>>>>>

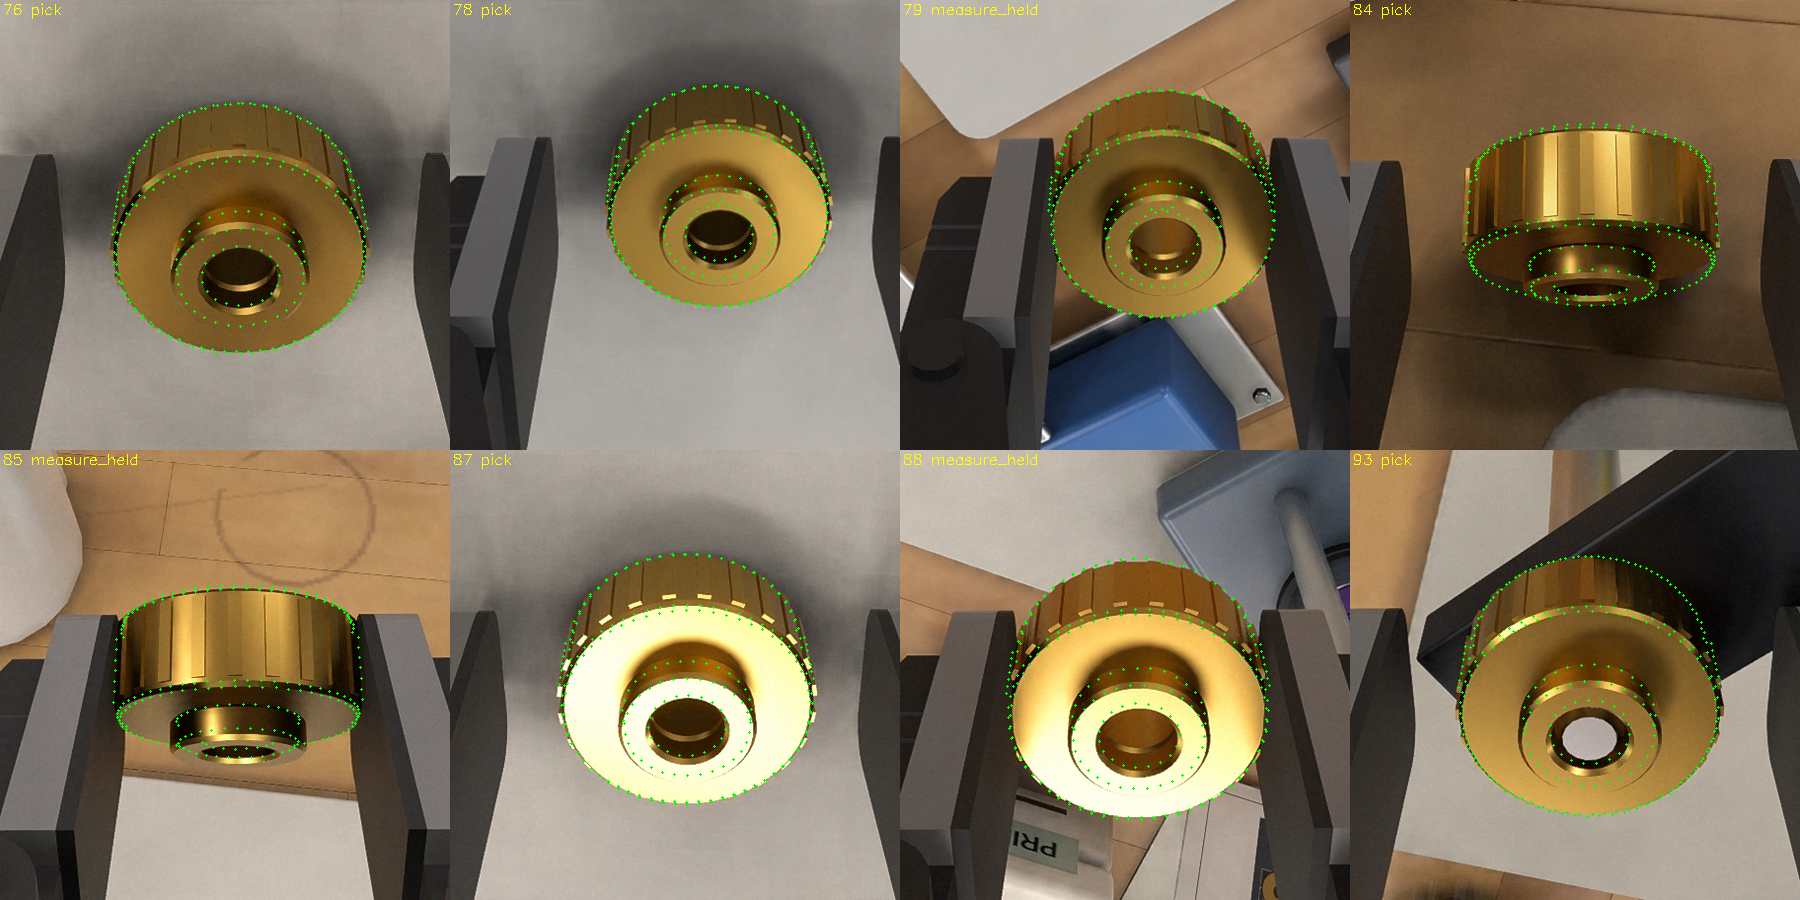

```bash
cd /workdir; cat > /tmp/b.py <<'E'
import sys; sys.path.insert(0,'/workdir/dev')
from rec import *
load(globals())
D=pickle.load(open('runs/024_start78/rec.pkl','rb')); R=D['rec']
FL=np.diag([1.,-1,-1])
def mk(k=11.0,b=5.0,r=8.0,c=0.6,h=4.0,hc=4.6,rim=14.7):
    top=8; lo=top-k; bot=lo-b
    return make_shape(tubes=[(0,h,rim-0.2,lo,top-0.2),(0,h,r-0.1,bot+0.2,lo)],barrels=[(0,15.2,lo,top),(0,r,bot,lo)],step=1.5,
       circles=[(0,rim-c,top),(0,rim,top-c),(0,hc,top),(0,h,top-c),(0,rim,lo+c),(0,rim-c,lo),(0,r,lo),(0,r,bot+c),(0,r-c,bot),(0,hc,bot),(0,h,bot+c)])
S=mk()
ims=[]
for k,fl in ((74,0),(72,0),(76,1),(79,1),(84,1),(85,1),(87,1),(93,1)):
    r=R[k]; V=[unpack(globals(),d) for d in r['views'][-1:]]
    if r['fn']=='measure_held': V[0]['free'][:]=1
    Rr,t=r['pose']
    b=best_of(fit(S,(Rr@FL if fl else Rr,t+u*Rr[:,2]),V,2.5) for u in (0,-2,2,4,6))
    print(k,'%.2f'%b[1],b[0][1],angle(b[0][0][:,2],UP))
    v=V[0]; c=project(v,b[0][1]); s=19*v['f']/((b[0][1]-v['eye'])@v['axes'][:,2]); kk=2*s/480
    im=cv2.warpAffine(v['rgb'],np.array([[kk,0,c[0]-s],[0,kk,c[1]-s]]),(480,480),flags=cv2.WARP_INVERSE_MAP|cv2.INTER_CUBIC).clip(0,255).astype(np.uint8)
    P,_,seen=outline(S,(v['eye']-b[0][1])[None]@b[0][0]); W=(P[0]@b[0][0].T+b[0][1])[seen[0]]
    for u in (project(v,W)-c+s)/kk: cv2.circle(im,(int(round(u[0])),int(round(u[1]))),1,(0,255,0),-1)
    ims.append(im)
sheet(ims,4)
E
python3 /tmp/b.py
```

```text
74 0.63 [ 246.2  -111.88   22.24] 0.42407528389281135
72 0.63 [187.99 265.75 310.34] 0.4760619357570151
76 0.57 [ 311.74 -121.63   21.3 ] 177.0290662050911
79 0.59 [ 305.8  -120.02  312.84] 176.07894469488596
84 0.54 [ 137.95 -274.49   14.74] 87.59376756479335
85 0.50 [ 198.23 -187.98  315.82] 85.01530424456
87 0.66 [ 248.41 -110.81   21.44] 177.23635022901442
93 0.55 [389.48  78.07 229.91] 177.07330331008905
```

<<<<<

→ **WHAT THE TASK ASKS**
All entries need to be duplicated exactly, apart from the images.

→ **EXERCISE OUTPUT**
```bash
cd /workdir; cat > /tmp/b.py <<'E'
import sys; sys.path.insert(0,'/workdir/dev')
from rec import *
load(globals())
D=pickle.load(open('runs/024_start78/rec.pkl','rb')); R=D['rec']
FL=np.diag([1.,-1,-1])
def mk(k=11.0,b=5.0,r=8.0,c=0.6,h=4.0,hc=4.6,rim=14.7):
    top=8; lo=top-k; bot=lo-b
    return make_shape(tubes=[(0,h,rim-0.2,lo,top-0.2),(0,h,r-0.1,bot+0.2,lo)],barrels=[(0,15.2,lo,top),(0,r,bot,lo)],step=1.5,
       circles=[(0,rim-c,top),(0,rim,top-c),(0,hc,top),(0,h,top-c),(0,rim,lo+c),(0,rim-c,lo),(0,r,lo),(0,r,bot+c),(0,r-c,bot),(0,hc,bot),(0,h,bot+c)])
S=mk()
ims=[]
for k,fl in ((74,0),(72,0),(76,1),(79,1),(84,1),(85,1),(87,1),(93,1)):
    r=R[k]; V=[unpack(globals(),d) for d in r['views'][-1:]]
    if r['fn']=='measure_held': V[0]['free'][:]=1
    Rr,t=r['pose']
    b=best_of(fit(S,(Rr@FL if fl else Rr,t+u*Rr[:,2]),V,2.5) for u in (0,-2,2,4,6))
    print(k,'%.2f'%b[1],b[0][1],angle(b[0][0][:,2],UP))
    v=V[0]; c=project(v,b[0][1]); s=19*v['f']/((b[0][1]-v['eye'])@v['axes'][:,2]); kk=2*s/480
    im=cv2.warpAffine(v['rgb'],np.array([[kk,0,c[0]-s],[0,kk,c[1]-s]]),(480,480),flags=cv2.WARP_INVERSE_MAP|cv2.INTER_CUBIC).clip(0,255).astype(np.uint8)
    P,_,seen=outline(S,(v['eye']-b[0][1])[None]@b[0][0]); W=(P[0]@b[0][0].T+b[0][1])[seen[0]]
    for u in (project(v,W)-c+s)/kk: cv2.circle(im,(int(round(u[0])),int(round(u[1]))),1,(0,255,0),-1)
    ims.append(im)
sheet(ims,4)
E
python3 /tmp/b.py
```

```text
74 0.63 [ 246.2  -111.88   22.24] 0.42407528389281135
72 0.63 [187.99 265.75 310.34] 0.4760619357570151
76 0.57 [ 311.74 -121.63   21.3 ] 177.0290662050911
79 0.59 [ 305.8  -120.02  312.84] 176.07894469488596
84 0.54 [ 137.95 -274.49   14.74] 87.59376756479335
85 0.50 [ 198.23 -187.98  315.82] 85.01530424456
87 0.66 [ 248.41 -110.81   21.44] 177.23635022901442
93 0.55 [389.48  78.07 229.91] 177.07330331008905
```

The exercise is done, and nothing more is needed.